The 'genius from the lake', Joseph Ouma Muga, slowly ebbed away in a discreet hospital in the outskirts of the city he rattled in his heydays.
And then on Friday, as the nation’s attention was focused on his neighbouring county of Migori, he made the final bow, leaving behind a trail of imprints in the nation’s history.
Born in Homa Bay eons ago, the man was a shadow of his former self by the time photos of his gaunt looking frame were sneaked out by overzealous friends who thought he was getting a raw deal for his stature.
To authenticate the photos, we maneuvered through protective family layers to find the research maestro in deep slumber in Kikuyu Presbyterian Hospital’s private ward, watched over by relatives.
As an admirer concerned about the professor’s health, the relatives let me in on condition that I allowed him to sleep undisturbed.
In my eyes, the hailed man of books looked wasted by disease and was deserving of higher attention.
“It is running to three weeks since he was brought here hardly walking, his leg swollen as a result of stubborn diabetes,” explained a nephew, Paul Ogema.
“But his condition has improved now and he is doing some walking.

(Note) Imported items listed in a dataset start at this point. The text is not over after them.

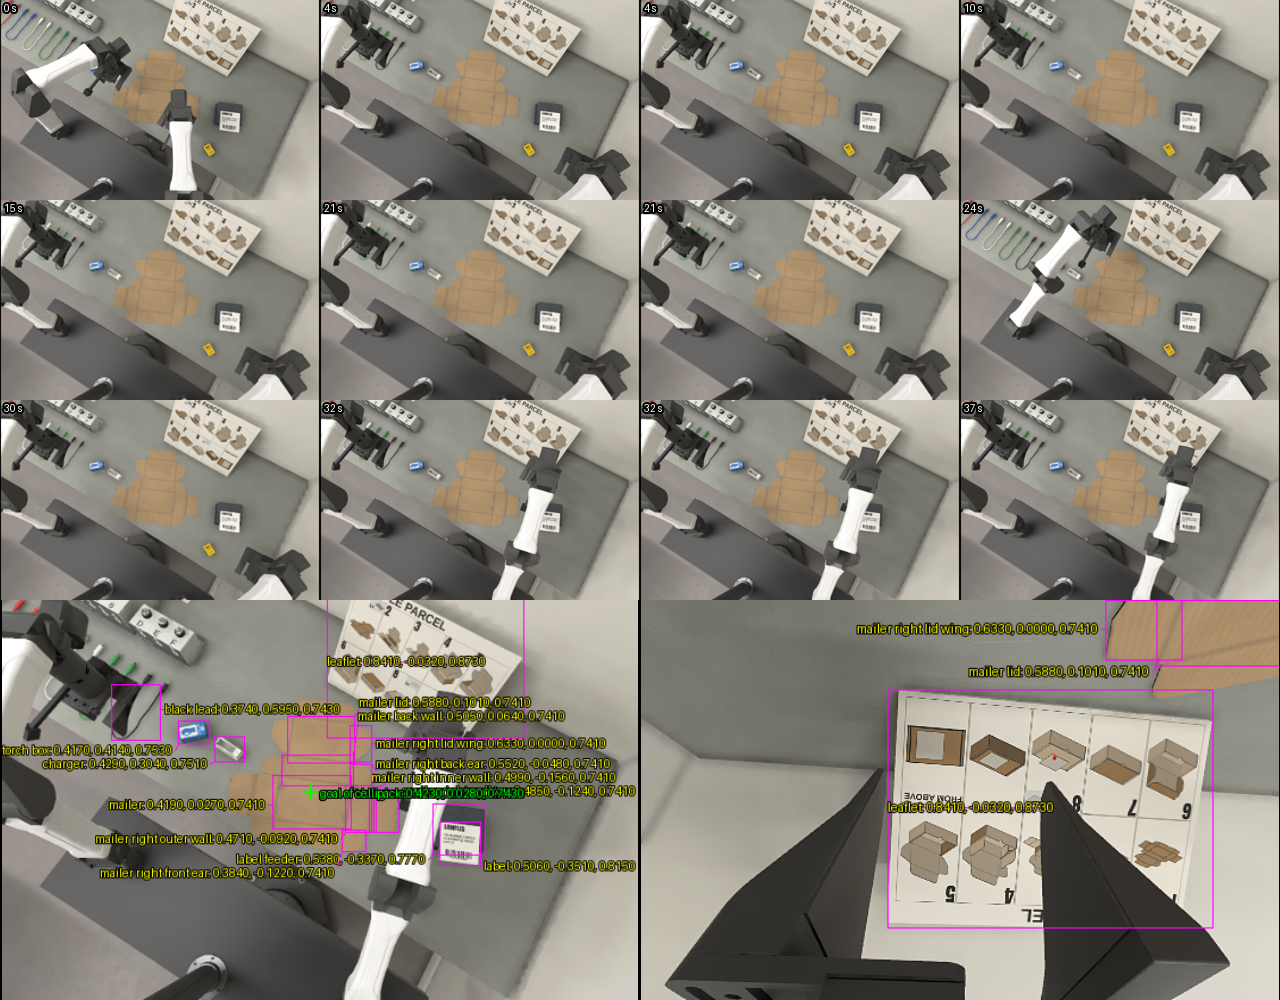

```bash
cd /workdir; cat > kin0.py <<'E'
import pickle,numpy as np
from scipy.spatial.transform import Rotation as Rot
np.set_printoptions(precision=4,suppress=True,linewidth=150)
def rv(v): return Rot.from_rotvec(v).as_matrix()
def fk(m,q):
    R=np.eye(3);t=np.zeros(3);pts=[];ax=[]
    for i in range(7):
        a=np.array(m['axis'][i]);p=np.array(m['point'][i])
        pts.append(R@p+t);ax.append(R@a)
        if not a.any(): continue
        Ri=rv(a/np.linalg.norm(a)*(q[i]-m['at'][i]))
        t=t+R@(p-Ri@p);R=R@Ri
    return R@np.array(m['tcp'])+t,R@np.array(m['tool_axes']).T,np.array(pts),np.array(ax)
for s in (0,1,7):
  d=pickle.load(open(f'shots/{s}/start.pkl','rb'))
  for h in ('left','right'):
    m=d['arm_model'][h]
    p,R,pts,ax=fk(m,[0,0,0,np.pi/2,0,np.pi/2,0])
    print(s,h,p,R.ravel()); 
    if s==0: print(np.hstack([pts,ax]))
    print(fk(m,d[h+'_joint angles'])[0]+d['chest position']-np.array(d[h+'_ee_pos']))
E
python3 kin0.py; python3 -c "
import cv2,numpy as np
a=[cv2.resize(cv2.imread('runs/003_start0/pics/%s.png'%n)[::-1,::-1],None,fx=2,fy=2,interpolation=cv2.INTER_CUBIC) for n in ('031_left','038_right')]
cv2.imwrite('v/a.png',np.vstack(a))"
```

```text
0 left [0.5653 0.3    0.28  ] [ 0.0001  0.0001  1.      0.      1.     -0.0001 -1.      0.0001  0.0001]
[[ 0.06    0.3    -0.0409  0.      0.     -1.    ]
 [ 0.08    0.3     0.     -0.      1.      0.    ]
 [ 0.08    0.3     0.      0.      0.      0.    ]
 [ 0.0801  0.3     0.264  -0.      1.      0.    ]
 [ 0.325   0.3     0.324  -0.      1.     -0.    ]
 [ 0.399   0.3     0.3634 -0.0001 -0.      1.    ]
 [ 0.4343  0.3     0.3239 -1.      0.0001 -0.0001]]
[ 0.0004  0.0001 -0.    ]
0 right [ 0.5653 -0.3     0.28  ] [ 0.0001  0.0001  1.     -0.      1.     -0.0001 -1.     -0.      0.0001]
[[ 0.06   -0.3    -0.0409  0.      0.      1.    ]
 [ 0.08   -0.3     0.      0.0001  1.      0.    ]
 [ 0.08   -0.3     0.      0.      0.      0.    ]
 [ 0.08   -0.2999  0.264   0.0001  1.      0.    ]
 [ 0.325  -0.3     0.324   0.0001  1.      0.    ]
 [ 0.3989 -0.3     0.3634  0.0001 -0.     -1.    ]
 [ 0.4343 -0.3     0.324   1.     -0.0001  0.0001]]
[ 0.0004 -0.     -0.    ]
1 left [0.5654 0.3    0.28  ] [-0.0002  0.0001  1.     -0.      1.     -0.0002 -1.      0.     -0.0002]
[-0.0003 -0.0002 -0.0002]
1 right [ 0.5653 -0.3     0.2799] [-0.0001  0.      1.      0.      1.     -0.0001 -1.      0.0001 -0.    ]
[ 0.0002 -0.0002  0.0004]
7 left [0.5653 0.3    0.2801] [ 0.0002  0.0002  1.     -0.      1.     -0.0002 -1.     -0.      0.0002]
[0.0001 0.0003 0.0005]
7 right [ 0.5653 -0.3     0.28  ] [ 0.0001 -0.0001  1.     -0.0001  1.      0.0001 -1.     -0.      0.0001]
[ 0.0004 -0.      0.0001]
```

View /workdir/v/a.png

He is pulling through well”. I was told Prof Mugahad been grappling with hypertension, but that has been controlled. What really put him down was diabetes.
“He did not sleep well last night, that is why we do not want his sleep to be interrupted,” Ogema said.
A bottle of what looked like intravenous fluid hung suspended over his bed. Pained by his state, I excused myself, promising to return.
It was difficult to fathom this is the same man who wowed his rural backyard in Kochia, Rangwe sub-county, Homa Bay County, where he was MP for seven years. With an ornate house perched atop a hill overlooking Lake Victoria at a time such mansions were a rarity in the neighborhood and beyond, the man was riding high.
The allure of his trademark beards was gone, his achievements in politics and academia all collapsed in the vanity that is life’s exploits.
Born in Rangwe, Muga’s genius personality ran in tandem with his controversies. His name was roped into the failed 1971 coup against President Jomo Kenyatta and he was jailed for it.
At the time, he was teaching at Makerere University in Uganda, then a citadel of higher learning in East Africa.
In the 80’s and with a new man at the top, Muga bounced back from the “coup plotter” status, winning the Rangwe parliamentary seat and earning a slot as assistant minister for Propaganda and National Guidance in President Daniel arap Moi’s cabinet.
But his stint in Cabinet turned out to be a quickie of sorts for the man was sacked for allegedly boasting that he was the brains behind President Moi’s acclaimed Ozone Layer speech in Rio de Janeiro, Brazil, in 1989.
Thrown out, he cast his lot with Second Liberation struggle and in 1992, he returned to Parliament on Jaramogi Oginga Odinga’s Forum for the Restoration of Democracy (Ford-Kenya).
When Jaramogi died, and Michael Wamalwa was entangled in wrangles with Raila Odinga over party leadership, Muga took to Wamalwa’s side.
This decision would cost him dearly as he lost the Rangwe seat in the 1997 elections to Shem Ochuodho, never to capture it again.
His fall was inversely proportional to Raila’s rise to the top and dominance of not only Luo but national politics.
For the next two decades, Muga moved to the background and slowly faded away. Known to speak his mind freely, intimidation was never in his vocabulary.
At a funeral in his Kochia village courtyard in 2006, Mugasurprised all and sundry with his public assertion that Raila would not clinch the presidency in 2007, stoking public uproar that saw him branded a mad man by a former Chairman of the Luo Council of Elders.
But fate was to vindicate him when Raila lost to Mwai Kibaki in contested elections deemed to have been stolen in favor of the latter.